On
$\dfrac{1}{r}\begin{pmatrix} \vec{e_r} & r \vec{e_ \theta} & \vec{e_z} \\ \dfrac{\partial}{\partial r} & \dfrac{\partial}{\partial \theta} & \dfrac{\partial}{\partial z} \\ V_r & r V_\theta & V_z \end{pmatrix} = \bigg(\dfrac{1}{r} \dfrac{\partial V_z}{\partial \theta} - \dfrac{\partial V_\theta}{\partial z} \bigg) \vec{e_r} + \bigg(\dfrac{\partial V_r}{\partial z} - \dfrac{\partial V_z}{\partial r} \bigg) \vec{e_\theta} + \dfrac{1}{r} \bigg( \dfrac{\partial (r V_\theta)}{\partial r} - \dfrac{\partial V_r}{\partial \theta} \bigg) \vec{e_z}$
Why in $\vec{e_z}$, ${\dfrac{\partial (r V_\theta)}{\partial r}}$ isn't simplified by $\frac{1}{r}$ as it is in $\vec{e_r}$ cordinate? (that was $\dfrac{\partial r V_\theta}{\partial z}$ before)

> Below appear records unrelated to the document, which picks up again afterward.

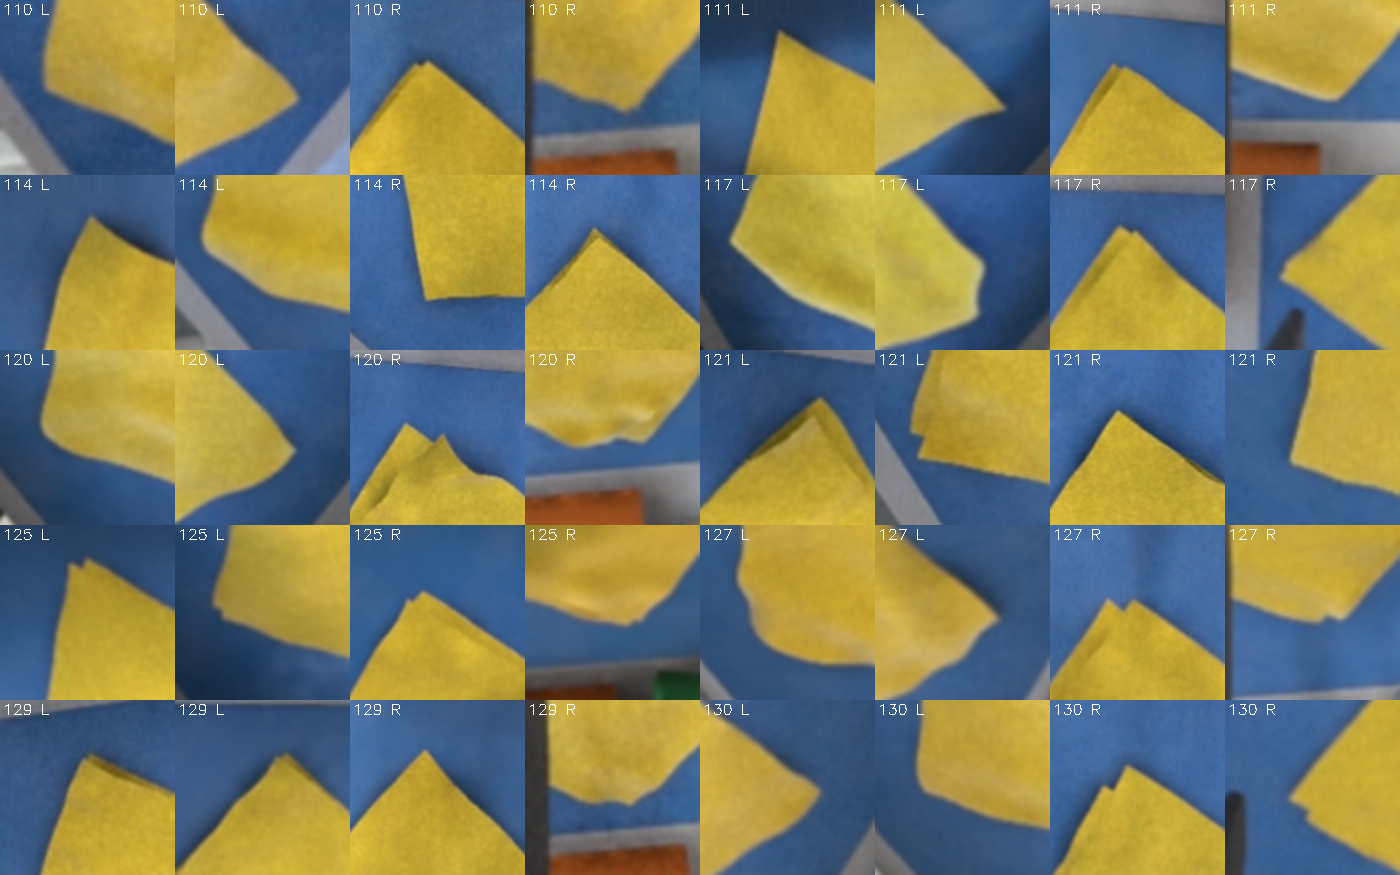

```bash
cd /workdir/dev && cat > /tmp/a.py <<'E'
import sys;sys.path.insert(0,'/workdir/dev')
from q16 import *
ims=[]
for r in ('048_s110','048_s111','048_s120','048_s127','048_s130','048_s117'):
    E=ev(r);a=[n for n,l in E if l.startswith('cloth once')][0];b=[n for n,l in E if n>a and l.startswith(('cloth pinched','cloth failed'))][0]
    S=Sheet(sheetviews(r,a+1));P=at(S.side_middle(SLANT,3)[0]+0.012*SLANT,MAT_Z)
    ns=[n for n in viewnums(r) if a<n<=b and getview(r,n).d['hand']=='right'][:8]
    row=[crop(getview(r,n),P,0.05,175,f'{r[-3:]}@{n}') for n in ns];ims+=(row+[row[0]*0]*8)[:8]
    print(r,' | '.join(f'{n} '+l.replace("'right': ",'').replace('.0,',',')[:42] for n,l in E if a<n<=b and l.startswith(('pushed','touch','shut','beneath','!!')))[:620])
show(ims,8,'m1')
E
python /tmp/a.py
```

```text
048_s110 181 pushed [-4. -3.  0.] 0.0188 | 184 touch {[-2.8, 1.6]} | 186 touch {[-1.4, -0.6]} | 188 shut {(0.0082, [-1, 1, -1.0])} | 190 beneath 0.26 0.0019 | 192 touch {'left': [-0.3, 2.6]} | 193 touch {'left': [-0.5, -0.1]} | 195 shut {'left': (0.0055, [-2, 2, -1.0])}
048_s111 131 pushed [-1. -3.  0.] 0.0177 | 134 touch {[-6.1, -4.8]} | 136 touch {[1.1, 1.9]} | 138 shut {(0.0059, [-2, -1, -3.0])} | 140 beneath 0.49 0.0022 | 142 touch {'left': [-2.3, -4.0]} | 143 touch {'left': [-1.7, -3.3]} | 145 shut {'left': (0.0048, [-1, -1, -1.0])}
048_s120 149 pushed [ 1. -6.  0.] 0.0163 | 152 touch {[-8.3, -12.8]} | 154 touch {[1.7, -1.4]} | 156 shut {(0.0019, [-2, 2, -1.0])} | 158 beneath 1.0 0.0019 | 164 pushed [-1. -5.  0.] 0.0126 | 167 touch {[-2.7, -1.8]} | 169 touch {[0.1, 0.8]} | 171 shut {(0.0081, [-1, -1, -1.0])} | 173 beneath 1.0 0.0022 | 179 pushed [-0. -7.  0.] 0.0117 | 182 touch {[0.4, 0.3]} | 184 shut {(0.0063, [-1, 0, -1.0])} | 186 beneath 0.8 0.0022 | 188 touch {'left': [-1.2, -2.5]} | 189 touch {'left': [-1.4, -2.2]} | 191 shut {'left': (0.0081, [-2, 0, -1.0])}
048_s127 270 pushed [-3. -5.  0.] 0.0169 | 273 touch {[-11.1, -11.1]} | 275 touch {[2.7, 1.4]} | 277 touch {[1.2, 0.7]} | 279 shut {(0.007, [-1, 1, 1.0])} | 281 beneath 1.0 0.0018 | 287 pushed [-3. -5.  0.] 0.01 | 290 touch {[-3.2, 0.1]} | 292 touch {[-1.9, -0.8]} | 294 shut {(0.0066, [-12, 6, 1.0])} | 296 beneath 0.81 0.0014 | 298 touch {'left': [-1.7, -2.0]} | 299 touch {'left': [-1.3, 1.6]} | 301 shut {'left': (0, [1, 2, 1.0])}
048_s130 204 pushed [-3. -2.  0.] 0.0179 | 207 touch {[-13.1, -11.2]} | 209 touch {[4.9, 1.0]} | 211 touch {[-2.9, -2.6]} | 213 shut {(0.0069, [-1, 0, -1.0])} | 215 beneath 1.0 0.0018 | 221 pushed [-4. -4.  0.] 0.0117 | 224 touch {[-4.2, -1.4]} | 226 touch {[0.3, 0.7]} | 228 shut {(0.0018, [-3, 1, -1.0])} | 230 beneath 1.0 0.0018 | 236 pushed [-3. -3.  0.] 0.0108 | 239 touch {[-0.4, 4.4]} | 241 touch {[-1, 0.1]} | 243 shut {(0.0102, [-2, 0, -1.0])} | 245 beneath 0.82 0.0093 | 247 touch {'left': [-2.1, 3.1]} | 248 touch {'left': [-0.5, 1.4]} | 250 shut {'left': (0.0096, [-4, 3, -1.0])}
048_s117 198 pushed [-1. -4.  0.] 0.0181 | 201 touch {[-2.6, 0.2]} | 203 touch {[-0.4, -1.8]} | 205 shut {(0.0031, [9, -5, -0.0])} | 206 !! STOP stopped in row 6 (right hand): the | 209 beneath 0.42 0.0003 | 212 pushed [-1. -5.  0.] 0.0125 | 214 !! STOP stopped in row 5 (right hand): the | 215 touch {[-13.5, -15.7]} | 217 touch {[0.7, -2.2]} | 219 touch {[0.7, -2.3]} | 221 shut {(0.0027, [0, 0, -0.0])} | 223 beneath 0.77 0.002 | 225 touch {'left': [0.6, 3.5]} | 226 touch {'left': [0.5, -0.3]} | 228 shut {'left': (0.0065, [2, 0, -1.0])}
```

Your question is a little unclear but I think the answer is as follows: you've misunderstood how $\frac{1}{r}$ cancels things out. By the product rule, you have
$$ \frac{\partial}{\partial z} (r V_\theta) = r \frac{\partial V_\theta}{\partial z} + V_\theta \frac{\partial r}{\partial z}$$ $$ \frac{\partial}{\partial r} (r V_\theta) = r \frac{\partial V_\theta}{\partial r} + V_\theta \frac{\partial r}{\partial r}$$
While partial derivative notation is generally ambiguous, it's clear here from the use of the coordinate chart $(r, z, \theta)$ that $\frac{\partial}{\partial z}$ meant to be the derivative as $r$ and $\theta$ are held constant, and similarly that $\frac{\partial}{\partial r}$ is meant to be the derivative as $z$ and $\theta$ are held constant. So,
$$ \frac{\partial}{\partial z} (r V_\theta) = r \frac{\partial V_\theta}{\partial z} + V_\theta \cdot 0 = r \frac{\partial V_\theta}{\partial z}$$ $$ \frac{\partial}{\partial r} (r V_\theta) = r \frac{\partial V_\theta}{\partial r} + V_\theta \cdot 1 = r \frac{\partial V_\theta}{\partial r} + V_\theta$$
So this is why the $r$ "factors out" (so that it may be cancelled by $\frac{1}{r}$) in the partial derivative with respect to $z$. The derivative with respect to $r$ is not so simple.